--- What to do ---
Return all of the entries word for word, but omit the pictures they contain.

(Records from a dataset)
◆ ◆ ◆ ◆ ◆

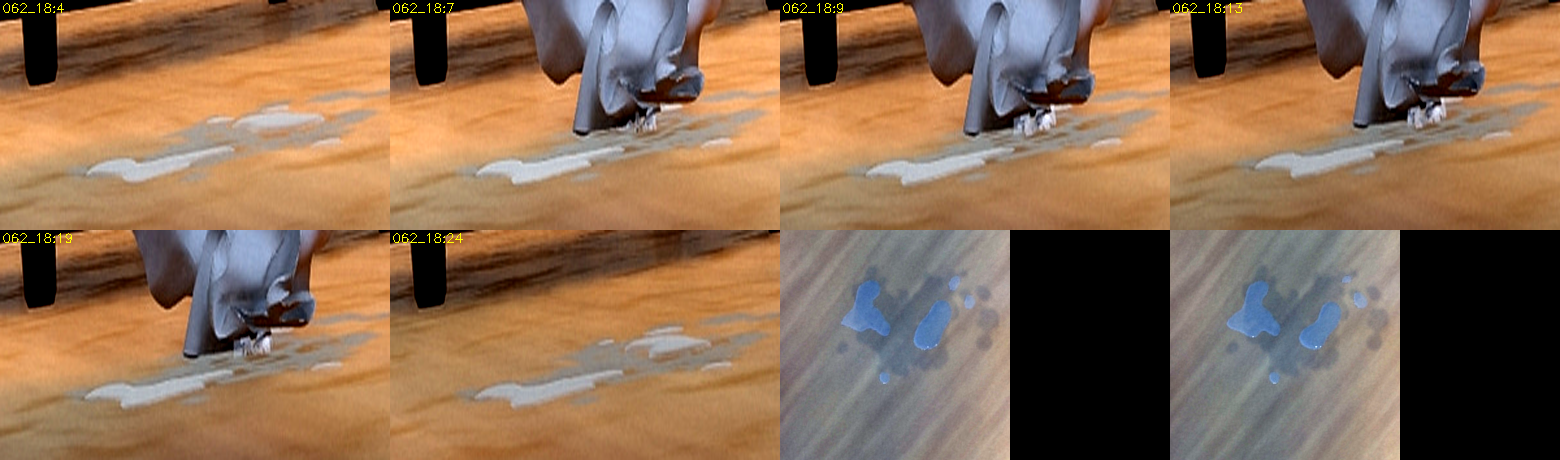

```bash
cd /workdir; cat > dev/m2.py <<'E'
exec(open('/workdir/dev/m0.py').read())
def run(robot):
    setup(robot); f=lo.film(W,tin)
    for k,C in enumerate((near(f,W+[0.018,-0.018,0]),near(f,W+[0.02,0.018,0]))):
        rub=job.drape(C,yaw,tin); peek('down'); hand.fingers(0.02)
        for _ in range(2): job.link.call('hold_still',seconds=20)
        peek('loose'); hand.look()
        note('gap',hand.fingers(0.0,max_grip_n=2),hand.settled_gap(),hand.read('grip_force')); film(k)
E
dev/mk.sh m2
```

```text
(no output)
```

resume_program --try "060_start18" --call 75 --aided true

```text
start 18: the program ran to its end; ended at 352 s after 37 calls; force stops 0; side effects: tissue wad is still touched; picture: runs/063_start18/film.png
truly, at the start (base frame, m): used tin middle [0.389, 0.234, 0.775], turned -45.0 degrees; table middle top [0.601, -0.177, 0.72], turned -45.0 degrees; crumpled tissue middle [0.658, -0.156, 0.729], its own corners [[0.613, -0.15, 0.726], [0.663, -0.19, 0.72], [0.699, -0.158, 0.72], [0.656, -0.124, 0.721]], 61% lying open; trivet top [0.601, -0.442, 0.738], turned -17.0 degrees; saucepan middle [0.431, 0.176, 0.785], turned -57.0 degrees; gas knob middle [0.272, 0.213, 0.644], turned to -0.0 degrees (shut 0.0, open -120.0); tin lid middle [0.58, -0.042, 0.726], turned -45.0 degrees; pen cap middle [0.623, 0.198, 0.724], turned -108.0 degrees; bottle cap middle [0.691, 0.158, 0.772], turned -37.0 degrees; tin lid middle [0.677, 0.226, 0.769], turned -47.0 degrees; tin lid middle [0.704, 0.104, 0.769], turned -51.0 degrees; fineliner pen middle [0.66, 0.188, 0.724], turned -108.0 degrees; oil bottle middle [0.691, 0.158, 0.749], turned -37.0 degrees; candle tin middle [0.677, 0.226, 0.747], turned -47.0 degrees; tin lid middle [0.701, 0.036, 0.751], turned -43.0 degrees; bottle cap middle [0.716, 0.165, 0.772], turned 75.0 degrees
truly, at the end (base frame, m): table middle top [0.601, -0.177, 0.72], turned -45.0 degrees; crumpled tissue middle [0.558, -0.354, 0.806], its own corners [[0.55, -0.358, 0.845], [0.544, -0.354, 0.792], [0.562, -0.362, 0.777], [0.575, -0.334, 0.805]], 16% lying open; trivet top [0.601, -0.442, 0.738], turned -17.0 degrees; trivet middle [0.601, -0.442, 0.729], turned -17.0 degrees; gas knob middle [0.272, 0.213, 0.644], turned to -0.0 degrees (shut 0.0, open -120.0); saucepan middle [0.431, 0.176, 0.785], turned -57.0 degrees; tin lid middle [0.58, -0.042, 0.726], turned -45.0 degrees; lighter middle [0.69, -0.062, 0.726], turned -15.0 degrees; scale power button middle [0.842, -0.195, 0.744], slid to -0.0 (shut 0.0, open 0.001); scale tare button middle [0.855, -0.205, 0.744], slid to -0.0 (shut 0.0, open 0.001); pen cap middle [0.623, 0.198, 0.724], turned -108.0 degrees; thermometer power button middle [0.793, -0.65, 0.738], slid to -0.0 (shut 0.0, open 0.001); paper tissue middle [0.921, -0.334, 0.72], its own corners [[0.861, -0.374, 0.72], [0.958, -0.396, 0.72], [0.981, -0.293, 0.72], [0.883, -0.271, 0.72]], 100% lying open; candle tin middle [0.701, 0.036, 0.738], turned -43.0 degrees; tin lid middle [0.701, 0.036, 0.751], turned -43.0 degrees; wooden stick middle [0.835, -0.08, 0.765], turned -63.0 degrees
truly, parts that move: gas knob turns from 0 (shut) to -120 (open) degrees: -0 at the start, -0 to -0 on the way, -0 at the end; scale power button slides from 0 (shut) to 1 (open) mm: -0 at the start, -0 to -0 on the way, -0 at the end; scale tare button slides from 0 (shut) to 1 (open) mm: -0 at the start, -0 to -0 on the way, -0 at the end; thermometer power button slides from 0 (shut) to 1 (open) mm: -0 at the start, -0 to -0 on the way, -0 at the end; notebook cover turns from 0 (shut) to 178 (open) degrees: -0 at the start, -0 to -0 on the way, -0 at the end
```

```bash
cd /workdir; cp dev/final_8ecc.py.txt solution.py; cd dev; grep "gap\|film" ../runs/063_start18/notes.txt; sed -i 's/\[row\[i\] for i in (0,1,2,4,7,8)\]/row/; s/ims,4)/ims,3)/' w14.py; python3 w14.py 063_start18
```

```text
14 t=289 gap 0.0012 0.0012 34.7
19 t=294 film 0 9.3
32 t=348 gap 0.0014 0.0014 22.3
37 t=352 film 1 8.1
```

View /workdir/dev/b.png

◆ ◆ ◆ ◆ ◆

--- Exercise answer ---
```bash
cd /workdir; cat > dev/m2.py <<'E'
exec(open('/workdir/dev/m0.py').read())
def run(robot):
    setup(robot); f=lo.film(W,tin)
    for k,C in enumerate((near(f,W+[0.018,-0.018,0]),near(f,W+[0.02,0.018,0]))):
        rub=job.drape(C,yaw,tin); peek('down'); hand.fingers(0.02)
        for _ in range(2): job.link.call('hold_still',seconds=20)
        peek('loose'); hand.look()
        note('gap',hand.fingers(0.0,max_grip_n=2),hand.settled_gap(),hand.read('grip_force')); film(k)
E
dev/mk.sh m2
```

```text
(no output)
```

resume_program --try "060_start18" --call 75 --aided true

```text
start 18: the program ran to its end; ended at 352 s after 37 calls; force stops 0; side effects: tissue wad is still touched; picture: runs/063_start18/film.png
truly, at the start (base frame, m): used tin middle [0.389, 0.234, 0.775], turned -45.0 degrees; table middle top [0.601, -0.177, 0.72], turned -45.0 degrees; crumpled tissue middle [0.658, -0.156, 0.729], its own corners [[0.613, -0.15, 0.726], [0.663, -0.19, 0.72], [0.699, -0.158, 0.72], [0.656, -0.124, 0.721]], 61% lying open; trivet top [0.601, -0.442, 0.738], turned -17.0 degrees; saucepan middle [0.431, 0.176, 0.785], turned -57.0 degrees; gas knob middle [0.272, 0.213, 0.644], turned to -0.0 degrees (shut 0.0, open -120.0); tin lid middle [0.58, -0.042, 0.726], turned -45.0 degrees; pen cap middle [0.623, 0.198, 0.724], turned -108.0 degrees; bottle cap middle [0.691, 0.158, 0.772], turned -37.0 degrees; tin lid middle [0.677, 0.226, 0.769], turned -47.0 degrees; tin lid middle [0.704, 0.104, 0.769], turned -51.0 degrees; fineliner pen middle [0.66, 0.188, 0.724], turned -108.0 degrees; oil bottle middle [0.691, 0.158, 0.749], turned -37.0 degrees; candle tin middle [0.677, 0.226, 0.747], turned -47.0 degrees; tin lid middle [0.701, 0.036, 0.751], turned -43.0 degrees; bottle cap middle [0.716, 0.165, 0.772], turned 75.0 degrees
truly, at the end (base frame, m): table middle top [0.601, -0.177, 0.72], turned -45.0 degrees; crumpled tissue middle [0.558, -0.354, 0.806], its own corners [[0.55, -0.358, 0.845], [0.544, -0.354, 0.792], [0.562, -0.362, 0.777], [0.575, -0.334, 0.805]], 16% lying open; trivet top [0.601, -0.442, 0.738], turned -17.0 degrees; trivet middle [0.601, -0.442, 0.729], turned -17.0 degrees; gas knob middle [0.272, 0.213, 0.644], turned to -0.0 degrees (shut 0.0, open -120.0); saucepan middle [0.431, 0.176, 0.785], turned -57.0 degrees; tin lid middle [0.58, -0.042, 0.726], turned -45.0 degrees; lighter middle [0.69, -0.062, 0.726], turned -15.0 degrees; scale power button middle [0.842, -0.195, 0.744], slid to -0.0 (shut 0.0, open 0.001); scale tare button middle [0.855, -0.205, 0.744], slid to -0.0 (shut 0.0, open 0.001); pen cap middle [0.623, 0.198, 0.724], turned -108.0 degrees; thermometer power button middle [0.793, -0.65, 0.738], slid to -0.0 (shut 0.0, open 0.001); paper tissue middle [0.921, -0.334, 0.72], its own corners [[0.861, -0.374, 0.72], [0.958, -0.396, 0.72], [0.981, -0.293, 0.72], [0.883, -0.271, 0.72]], 100% lying open; candle tin middle [0.701, 0.036, 0.738], turned -43.0 degrees; tin lid middle [0.701, 0.036, 0.751], turned -43.0 degrees; wooden stick middle [0.835, -0.08, 0.765], turned -63.0 degrees
truly, parts that move: gas knob turns from 0 (shut) to -120 (open) degrees: -0 at the start, -0 to -0 on the way, -0 at the end; scale power button slides from 0 (shut) to 1 (open) mm: -0 at the start, -0 to -0 on the way, -0 at the end; scale tare button slides from 0 (shut) to 1 (open) mm: -0 at the start, -0 to -0 on the way, -0 at the end; thermometer power button slides from 0 (shut) to 1 (open) mm: -0 at the start, -0 to -0 on the way, -0 at the end; notebook cover turns from 0 (shut) to 178 (open) degrees: -0 at the start, -0 to -0 on the way, -0 at the end
```

```bash
cd /workdir; cp dev/final_8ecc.py.txt solution.py; cd dev; grep "gap\|film" ../runs/063_start18/notes.txt; sed -i 's/\[row\[i\] for i in (0,1,2,4,7,8)\]/row/; s/ims,4)/ims,3)/' w14.py; python3 w14.py 063_start18
```

```text
14 t=289 gap 0.0012 0.0012 34.7
19 t=294 film 0 9.3
32 t=348 gap 0.0014 0.0014 22.3
37 t=352 film 1 8.1
```

View /workdir/dev/b.png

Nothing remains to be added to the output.